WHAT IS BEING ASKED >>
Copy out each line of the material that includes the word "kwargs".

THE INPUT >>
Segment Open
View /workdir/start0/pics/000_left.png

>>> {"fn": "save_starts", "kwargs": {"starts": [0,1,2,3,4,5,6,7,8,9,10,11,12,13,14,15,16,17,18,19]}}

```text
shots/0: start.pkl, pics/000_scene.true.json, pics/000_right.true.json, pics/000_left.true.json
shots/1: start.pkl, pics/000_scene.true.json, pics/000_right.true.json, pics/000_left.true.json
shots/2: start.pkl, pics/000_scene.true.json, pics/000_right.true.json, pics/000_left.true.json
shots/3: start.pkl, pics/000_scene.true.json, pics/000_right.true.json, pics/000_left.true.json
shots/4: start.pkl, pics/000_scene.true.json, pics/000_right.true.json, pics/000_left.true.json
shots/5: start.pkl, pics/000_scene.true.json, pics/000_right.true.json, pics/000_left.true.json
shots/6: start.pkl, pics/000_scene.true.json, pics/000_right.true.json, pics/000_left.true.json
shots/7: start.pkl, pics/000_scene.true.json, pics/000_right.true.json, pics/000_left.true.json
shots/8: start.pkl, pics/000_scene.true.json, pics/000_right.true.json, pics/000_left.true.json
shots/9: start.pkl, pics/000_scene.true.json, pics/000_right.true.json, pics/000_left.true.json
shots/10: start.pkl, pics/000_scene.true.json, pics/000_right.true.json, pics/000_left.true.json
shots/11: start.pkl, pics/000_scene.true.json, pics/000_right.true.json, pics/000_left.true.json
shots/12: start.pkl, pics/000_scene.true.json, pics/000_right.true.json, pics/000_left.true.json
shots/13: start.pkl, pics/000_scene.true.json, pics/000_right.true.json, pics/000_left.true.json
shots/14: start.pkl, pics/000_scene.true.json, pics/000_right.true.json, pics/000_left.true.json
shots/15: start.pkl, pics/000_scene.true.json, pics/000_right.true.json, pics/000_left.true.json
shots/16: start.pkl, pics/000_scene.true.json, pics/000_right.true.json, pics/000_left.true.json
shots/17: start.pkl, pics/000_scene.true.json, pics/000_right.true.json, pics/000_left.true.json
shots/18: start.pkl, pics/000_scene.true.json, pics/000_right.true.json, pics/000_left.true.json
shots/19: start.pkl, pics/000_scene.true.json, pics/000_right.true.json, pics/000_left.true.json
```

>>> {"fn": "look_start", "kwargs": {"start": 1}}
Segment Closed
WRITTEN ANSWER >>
>>> {"fn": "save_starts", "kwargs": {"starts": [0,1,2,3,4,5,6,7,8,9,10,11,12,13,14,15,16,17,18,19]}}
>>> {"fn": "look_start", "kwargs": {"start": 1}}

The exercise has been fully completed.